Но Адали так успешно шла по полю боя не поэтому, что противник не хотел в нее стрелять. Напротив, она избегала пуль как раз потому, что целились именно в нее. Она отводила их от себя руками самих стрелков.

Огни от снарядов с канифолью, которые бросили люди из «Пинкертона», освещали бледный профиль. Она будто брела во сне и глядела в какой-то иной мир. А щеки и губы жили собственной жизнью. Она нежно напевала. Погрузилась в мысли, вытянула руки, и ее голосовые связки дрожали.

Я не слышал песни Адали. Но не потому, что ее заглушал грохот выстрелов, а потому, что она пела без голоса. Эта мелодия была не для ушей живых.

«То есть, по вашему мнению, я разгуливала по округе с собачьим свистком?» – спросила меня Адали после инцидента в Энрёкане. Теперь я узнал правду. Не носила она с собой никакого свистка. Она и без него может столкнуть мертвеца в пучину неистовства… Нет, не только: она умеет ими управлять. Я знал об этой способности, но впечатлился не меньше. Эта женщина – тоже оружие, способное уничтожить мир.

Адали не спеша продвигалась вперед, не обращая внимания на стонущих коллег. Батлер выбросил сигару и пошел следом. За его спокойным маршем побежал и я, Барнаби пошел за нами широким шагом, а Пятница – своей вечно неуклюжей походкой. Ни одна пуля в нашу сторону не прилетела.

– Если она так умеет, – крикнул я, обводя рукой бойню вокруг, – то почему сразу не послали Адали?!

Батлер с сожалением мотнул головой:

– Она не может взять управление над затаившимся мертвецом. Ей надо знать, где он. И откуда нам знать, что тут среди охранников одни франкены? А над живыми Адали не властна.

С этими словами он направил вверх «Смит-Вессон» и выстрелил. С водостока упал мужчина, и Адали, обернувшись, загадочно улыбнулась своему начальнику.

– По большей части… – поднимаясь по каменной лестнице, отчиталась она, – они под моим контролем.

Батлер кивнул, толкнул створки и шагнул в здание храма. В мерцающем свете лампы из тьмы проступила темная кафедра. За лампой шевельнулся силуэт.

Он дрогнул, и тут же в зале одновременно зажглись все газовые светильники. Со всех сторон протянулись бледные тени. Двумя рядами выстроились лавки для прихожан, а за кафедрой возвышался огромный человек. На его лице пышно кустилась седая борода, а высокий лоб с залысинами прорезали глубокие морщины, свидетельствующие об интенсивном мыслительном процессе.

Он здорово отличался от того существа, которое в своей работе описала Мэри Шелли. Мужчина показался мне очень старым и при этом потрясающе представительным. Он двигался невероятно плавно и явно привык выступать перед большой аудиторией. Лицо из-за прорезавших его глубоких морщин казалось величественным, а за следами прожитых лет как будто скрывалась ласка. И только в остром взгляде читалась холодная проницательность и жестокость.
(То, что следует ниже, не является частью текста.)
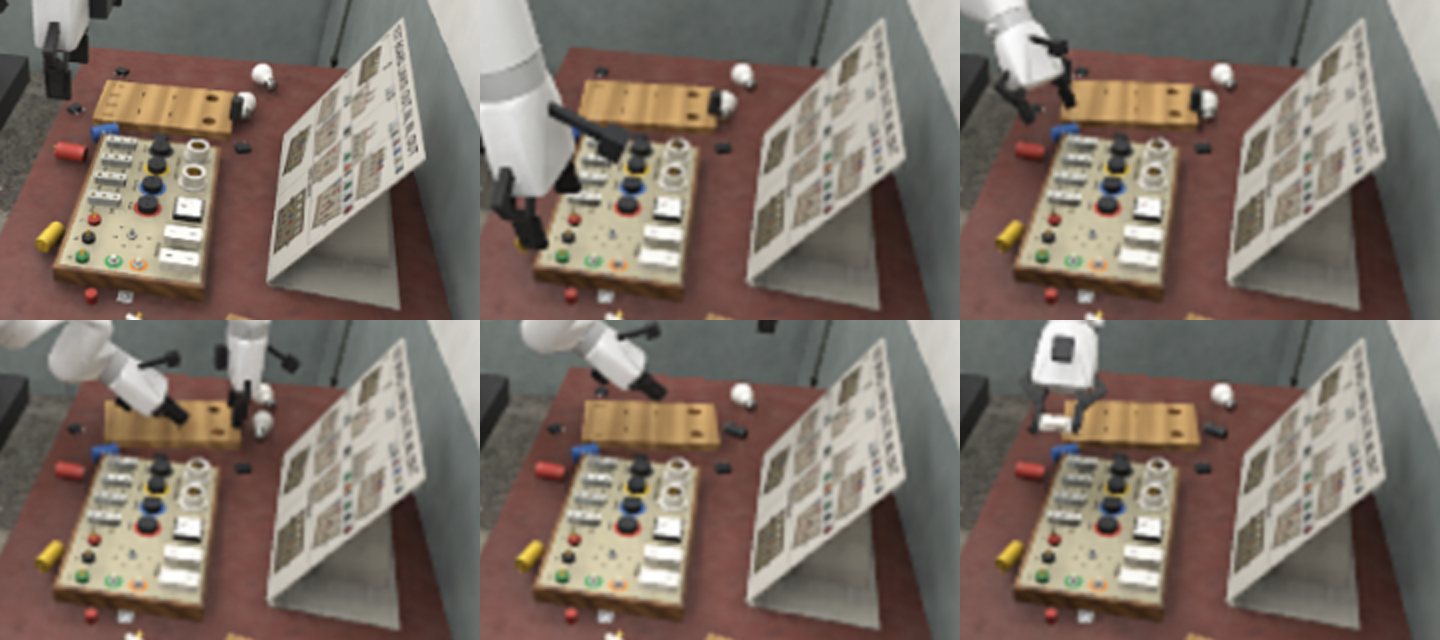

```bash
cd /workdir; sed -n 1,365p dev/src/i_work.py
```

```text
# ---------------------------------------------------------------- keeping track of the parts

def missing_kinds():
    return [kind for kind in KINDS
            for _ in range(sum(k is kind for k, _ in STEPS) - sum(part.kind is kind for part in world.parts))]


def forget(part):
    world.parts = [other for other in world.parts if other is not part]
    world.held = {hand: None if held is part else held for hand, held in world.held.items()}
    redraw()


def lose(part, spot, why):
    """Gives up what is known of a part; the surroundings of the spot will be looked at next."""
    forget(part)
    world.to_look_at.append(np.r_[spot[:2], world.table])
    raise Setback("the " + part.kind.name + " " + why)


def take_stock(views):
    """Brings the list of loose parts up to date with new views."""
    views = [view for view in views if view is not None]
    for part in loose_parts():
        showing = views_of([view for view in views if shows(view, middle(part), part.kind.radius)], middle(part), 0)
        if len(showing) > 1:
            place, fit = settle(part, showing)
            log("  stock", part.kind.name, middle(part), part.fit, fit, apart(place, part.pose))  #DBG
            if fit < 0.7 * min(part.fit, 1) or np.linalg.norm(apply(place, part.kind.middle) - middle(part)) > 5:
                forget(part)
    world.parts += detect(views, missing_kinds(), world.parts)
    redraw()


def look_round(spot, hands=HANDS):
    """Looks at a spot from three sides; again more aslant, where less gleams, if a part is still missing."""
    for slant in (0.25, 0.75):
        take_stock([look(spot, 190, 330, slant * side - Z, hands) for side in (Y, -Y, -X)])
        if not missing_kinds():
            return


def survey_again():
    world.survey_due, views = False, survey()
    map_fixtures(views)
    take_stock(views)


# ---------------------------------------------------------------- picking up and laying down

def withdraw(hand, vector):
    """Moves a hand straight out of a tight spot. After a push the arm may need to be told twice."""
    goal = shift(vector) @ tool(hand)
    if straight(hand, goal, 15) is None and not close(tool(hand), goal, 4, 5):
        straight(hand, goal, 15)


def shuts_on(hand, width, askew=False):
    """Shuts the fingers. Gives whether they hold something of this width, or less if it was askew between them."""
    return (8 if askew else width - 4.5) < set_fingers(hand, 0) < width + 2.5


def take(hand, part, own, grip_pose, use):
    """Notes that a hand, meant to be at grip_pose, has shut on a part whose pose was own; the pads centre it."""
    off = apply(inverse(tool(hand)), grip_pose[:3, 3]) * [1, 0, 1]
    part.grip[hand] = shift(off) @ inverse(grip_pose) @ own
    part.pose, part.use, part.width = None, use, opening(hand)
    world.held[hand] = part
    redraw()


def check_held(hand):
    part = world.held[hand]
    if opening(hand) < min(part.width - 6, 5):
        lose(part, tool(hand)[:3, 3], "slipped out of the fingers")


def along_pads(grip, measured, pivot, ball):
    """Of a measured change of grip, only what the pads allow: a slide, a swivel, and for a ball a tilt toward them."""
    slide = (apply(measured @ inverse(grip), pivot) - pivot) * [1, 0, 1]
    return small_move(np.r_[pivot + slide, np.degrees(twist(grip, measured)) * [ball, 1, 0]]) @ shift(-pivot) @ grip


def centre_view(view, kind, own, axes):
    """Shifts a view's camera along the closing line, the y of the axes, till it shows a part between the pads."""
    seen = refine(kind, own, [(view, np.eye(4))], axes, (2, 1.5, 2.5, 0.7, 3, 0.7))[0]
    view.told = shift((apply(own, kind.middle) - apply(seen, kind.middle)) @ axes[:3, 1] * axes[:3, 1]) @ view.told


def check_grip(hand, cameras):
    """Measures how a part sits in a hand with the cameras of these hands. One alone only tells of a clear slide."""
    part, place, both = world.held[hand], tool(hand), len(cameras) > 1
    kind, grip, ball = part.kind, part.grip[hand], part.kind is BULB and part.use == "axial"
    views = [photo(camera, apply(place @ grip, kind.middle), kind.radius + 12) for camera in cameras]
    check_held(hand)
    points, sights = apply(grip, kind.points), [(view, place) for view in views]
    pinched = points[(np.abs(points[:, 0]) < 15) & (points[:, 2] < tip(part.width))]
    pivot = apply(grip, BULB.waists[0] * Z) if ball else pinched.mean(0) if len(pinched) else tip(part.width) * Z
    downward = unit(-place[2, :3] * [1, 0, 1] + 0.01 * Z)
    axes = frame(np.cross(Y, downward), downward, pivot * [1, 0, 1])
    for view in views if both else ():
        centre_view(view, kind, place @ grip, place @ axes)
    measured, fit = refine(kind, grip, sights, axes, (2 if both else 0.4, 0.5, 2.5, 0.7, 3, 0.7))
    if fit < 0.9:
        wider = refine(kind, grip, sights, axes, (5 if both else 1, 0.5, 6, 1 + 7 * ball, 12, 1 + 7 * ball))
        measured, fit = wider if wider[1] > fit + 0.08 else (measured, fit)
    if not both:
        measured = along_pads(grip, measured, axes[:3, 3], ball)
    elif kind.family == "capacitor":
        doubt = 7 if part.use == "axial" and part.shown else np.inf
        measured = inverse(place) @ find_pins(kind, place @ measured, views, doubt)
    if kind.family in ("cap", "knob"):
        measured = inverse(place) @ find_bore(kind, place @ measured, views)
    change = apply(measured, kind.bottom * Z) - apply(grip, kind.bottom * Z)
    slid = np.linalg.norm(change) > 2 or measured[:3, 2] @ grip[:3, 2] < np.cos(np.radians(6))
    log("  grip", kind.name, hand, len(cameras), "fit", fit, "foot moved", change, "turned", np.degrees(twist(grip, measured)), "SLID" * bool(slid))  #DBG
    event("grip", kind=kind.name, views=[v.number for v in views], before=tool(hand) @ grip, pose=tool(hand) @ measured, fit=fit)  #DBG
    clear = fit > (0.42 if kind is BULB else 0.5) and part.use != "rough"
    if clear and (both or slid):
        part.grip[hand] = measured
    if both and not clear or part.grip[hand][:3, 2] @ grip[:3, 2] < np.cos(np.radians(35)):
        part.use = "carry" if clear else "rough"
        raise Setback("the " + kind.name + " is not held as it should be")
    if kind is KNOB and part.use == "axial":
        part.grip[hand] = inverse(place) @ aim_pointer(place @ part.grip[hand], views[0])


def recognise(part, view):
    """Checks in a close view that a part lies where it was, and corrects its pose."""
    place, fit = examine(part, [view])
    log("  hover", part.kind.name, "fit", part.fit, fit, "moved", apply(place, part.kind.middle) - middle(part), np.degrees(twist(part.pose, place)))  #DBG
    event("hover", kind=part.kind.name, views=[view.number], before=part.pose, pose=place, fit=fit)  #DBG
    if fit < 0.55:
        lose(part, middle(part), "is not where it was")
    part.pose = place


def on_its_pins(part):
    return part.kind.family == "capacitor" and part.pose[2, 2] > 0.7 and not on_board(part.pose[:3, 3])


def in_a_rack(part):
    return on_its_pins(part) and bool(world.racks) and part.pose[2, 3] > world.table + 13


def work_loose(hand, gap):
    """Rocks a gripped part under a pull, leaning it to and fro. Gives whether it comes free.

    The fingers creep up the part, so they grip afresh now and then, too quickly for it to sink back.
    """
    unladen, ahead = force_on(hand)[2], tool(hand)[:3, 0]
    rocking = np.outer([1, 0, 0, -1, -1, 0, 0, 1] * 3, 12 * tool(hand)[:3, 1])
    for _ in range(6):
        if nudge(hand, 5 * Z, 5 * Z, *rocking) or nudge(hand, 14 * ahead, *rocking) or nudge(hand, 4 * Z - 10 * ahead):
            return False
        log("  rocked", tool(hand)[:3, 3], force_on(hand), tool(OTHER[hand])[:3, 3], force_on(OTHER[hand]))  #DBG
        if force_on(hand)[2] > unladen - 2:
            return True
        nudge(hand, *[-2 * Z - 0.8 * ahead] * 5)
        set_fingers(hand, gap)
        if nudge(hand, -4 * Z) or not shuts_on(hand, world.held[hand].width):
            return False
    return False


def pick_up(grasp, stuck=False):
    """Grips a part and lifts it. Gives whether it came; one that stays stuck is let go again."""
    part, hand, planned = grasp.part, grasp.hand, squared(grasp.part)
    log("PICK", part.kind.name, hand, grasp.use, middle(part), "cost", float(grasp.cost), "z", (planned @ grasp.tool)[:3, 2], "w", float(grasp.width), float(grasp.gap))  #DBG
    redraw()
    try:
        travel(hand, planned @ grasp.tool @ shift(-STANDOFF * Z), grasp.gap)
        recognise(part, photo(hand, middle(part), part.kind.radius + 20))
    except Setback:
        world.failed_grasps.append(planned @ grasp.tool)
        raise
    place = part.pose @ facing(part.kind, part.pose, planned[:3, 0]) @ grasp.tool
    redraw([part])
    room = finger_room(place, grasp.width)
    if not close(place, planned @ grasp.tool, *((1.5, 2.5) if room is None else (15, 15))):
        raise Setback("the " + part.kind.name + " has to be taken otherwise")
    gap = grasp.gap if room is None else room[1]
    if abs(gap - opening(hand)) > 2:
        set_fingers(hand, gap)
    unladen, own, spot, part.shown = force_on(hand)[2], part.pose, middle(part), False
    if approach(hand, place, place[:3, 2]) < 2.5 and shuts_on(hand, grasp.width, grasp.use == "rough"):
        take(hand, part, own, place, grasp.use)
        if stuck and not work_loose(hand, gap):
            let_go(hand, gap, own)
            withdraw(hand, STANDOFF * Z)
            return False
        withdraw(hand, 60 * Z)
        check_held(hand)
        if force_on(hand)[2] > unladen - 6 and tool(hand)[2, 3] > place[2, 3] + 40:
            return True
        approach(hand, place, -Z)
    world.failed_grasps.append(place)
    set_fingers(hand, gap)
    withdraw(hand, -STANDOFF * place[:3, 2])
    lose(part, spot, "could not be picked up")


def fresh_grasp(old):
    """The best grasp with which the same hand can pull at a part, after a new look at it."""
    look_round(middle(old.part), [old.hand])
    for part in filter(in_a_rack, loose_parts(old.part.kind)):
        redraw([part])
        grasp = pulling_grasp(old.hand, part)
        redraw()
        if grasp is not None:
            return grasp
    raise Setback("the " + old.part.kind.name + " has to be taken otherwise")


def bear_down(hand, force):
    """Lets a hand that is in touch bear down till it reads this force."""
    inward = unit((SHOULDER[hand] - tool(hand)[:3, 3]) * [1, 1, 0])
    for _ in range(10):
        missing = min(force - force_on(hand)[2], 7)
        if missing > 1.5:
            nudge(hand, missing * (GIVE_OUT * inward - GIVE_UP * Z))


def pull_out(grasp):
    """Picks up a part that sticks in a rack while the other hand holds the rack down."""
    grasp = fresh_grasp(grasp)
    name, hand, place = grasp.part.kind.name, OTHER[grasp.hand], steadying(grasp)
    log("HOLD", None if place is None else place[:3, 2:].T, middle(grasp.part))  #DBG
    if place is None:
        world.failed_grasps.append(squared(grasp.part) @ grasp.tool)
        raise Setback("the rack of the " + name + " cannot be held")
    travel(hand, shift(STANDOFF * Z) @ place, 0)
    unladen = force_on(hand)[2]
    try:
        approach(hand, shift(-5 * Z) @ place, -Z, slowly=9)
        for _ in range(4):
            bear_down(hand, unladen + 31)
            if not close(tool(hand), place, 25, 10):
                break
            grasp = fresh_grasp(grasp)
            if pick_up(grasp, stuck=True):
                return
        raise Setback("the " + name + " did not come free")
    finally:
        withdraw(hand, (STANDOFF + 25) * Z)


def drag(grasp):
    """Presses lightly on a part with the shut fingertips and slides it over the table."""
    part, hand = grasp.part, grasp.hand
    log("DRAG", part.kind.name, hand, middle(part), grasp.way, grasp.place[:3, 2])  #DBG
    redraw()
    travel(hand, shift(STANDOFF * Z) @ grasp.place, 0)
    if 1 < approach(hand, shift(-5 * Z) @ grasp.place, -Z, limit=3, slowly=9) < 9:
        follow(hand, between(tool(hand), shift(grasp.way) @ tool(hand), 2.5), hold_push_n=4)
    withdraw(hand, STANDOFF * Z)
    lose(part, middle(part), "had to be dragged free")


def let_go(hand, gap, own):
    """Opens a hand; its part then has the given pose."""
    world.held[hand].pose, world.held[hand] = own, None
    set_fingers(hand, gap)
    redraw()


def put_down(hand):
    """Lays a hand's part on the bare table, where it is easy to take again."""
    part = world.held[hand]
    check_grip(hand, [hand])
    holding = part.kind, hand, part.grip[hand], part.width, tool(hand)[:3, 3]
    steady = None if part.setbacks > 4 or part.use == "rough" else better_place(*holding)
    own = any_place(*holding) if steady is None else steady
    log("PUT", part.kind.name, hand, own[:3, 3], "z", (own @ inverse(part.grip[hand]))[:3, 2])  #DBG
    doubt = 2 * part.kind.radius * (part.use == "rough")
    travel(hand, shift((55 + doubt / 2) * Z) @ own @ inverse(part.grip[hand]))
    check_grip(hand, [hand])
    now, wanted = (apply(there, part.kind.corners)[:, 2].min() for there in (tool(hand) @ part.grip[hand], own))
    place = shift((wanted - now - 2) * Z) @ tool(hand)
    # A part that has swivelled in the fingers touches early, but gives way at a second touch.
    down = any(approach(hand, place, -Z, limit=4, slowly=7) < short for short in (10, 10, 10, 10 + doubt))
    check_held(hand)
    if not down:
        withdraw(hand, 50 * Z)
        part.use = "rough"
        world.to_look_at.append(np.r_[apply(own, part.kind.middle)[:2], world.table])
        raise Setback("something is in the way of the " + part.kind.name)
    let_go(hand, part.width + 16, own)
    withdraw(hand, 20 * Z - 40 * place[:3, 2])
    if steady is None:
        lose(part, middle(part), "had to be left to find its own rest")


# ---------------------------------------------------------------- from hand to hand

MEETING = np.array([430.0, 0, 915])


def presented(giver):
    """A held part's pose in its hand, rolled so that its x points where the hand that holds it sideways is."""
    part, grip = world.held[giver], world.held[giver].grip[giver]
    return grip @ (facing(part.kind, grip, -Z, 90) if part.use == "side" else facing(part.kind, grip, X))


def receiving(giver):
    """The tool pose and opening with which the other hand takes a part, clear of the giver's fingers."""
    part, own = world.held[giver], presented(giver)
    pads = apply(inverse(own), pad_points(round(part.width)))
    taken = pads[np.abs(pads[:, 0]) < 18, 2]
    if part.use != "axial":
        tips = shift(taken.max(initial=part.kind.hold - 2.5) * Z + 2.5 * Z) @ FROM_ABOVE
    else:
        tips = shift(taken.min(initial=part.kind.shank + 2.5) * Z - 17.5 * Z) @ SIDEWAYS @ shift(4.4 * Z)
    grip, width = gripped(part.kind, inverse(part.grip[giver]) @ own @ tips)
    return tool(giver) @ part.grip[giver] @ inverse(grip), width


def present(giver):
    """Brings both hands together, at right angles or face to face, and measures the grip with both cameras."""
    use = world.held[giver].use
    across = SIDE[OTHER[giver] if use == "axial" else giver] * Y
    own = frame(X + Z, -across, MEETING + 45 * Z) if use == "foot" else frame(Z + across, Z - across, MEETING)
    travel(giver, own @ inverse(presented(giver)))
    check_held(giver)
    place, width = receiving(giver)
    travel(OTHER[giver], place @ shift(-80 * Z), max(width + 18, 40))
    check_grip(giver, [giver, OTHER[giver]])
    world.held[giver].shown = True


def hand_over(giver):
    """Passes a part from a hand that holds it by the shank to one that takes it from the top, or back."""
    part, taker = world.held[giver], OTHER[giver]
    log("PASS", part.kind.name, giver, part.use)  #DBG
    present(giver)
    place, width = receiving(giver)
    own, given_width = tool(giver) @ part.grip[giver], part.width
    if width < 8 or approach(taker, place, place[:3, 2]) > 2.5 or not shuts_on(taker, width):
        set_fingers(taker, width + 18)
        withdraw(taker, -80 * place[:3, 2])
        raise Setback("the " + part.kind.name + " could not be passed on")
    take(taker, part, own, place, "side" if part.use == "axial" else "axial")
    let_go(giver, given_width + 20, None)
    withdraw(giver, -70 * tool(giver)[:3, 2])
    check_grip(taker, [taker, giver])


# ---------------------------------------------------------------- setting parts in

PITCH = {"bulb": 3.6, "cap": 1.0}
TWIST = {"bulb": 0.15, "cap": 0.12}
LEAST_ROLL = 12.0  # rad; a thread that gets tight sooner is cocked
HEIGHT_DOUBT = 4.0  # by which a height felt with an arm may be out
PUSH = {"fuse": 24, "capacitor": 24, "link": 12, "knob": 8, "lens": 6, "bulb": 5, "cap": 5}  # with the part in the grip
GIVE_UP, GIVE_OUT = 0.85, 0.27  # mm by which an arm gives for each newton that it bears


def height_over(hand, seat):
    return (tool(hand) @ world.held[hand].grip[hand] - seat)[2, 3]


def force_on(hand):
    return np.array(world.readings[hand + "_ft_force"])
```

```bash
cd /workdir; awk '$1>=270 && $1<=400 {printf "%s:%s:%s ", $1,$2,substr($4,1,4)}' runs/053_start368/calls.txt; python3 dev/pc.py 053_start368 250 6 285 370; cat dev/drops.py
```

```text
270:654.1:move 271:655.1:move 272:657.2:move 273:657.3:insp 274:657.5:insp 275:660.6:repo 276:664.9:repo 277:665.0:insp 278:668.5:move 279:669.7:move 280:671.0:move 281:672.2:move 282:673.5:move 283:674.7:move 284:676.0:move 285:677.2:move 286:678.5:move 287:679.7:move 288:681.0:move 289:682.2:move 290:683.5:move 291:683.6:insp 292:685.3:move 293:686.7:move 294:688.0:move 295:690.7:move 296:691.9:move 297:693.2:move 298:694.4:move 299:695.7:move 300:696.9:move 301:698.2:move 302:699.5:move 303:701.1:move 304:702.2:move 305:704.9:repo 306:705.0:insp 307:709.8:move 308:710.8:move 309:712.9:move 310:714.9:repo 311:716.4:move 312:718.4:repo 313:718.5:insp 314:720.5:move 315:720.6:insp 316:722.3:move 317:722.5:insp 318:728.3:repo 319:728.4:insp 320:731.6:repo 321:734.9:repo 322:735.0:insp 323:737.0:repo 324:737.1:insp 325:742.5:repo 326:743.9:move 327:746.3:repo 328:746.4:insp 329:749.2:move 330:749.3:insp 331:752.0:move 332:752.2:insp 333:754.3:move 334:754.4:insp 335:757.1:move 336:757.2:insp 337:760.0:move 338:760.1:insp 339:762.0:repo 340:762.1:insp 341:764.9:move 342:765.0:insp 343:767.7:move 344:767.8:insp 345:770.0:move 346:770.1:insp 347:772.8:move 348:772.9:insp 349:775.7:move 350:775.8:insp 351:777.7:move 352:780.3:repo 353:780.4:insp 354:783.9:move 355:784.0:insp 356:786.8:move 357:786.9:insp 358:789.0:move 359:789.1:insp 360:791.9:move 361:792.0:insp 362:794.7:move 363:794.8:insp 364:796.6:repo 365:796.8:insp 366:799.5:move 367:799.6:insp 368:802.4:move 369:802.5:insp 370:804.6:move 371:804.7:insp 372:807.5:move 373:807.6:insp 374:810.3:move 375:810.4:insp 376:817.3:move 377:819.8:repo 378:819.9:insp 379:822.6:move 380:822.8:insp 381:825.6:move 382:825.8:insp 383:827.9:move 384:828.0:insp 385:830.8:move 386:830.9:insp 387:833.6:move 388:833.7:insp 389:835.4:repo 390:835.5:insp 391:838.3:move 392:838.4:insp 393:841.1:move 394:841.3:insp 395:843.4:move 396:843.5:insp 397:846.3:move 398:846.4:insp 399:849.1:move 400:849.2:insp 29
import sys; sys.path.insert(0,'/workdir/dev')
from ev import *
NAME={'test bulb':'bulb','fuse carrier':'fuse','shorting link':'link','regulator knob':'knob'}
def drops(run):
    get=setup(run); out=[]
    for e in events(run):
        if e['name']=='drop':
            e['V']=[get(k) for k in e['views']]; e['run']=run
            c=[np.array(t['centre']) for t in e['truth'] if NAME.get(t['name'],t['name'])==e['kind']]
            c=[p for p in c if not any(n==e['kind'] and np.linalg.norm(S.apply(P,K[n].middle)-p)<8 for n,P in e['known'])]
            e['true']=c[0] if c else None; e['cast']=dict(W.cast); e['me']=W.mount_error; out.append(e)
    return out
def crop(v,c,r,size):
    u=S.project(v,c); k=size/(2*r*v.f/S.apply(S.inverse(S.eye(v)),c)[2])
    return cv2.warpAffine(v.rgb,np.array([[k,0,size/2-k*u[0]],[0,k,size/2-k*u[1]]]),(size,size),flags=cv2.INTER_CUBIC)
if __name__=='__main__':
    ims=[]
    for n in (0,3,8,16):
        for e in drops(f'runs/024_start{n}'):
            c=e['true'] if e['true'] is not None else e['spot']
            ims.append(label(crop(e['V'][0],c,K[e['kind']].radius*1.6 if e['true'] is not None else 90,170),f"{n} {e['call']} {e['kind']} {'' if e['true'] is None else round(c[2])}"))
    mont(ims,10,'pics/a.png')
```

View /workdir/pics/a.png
– Добро пожаловать, – поприветствовал он, пока мы молча оглядывали зал, в котором причудливо плясали пламя и тени. Мужчина же как ни в чем не бывало продолжил: – Как долго! Я заждался. У нас осталось не так много времени. А ведь я приготовил такой радушный прием. Если теперь сбегу, нам, пожалуй, будет некогда поиграть в догонялки?

Он с сожалением покачал головой.

– Как когда за вами гнался Виктор? – съязвил я, но мужчина только махнул рукой.

– Вы, люди, так и остались дураками. Я оставлял столько подсказок! Вы представляете, сколько времени я потратил на то, чтобы – не понять людей, нет – научиться дозировать для вас информацию? И вот наконец являются те, кто хоть чего-то стоит, а вас всего четверо.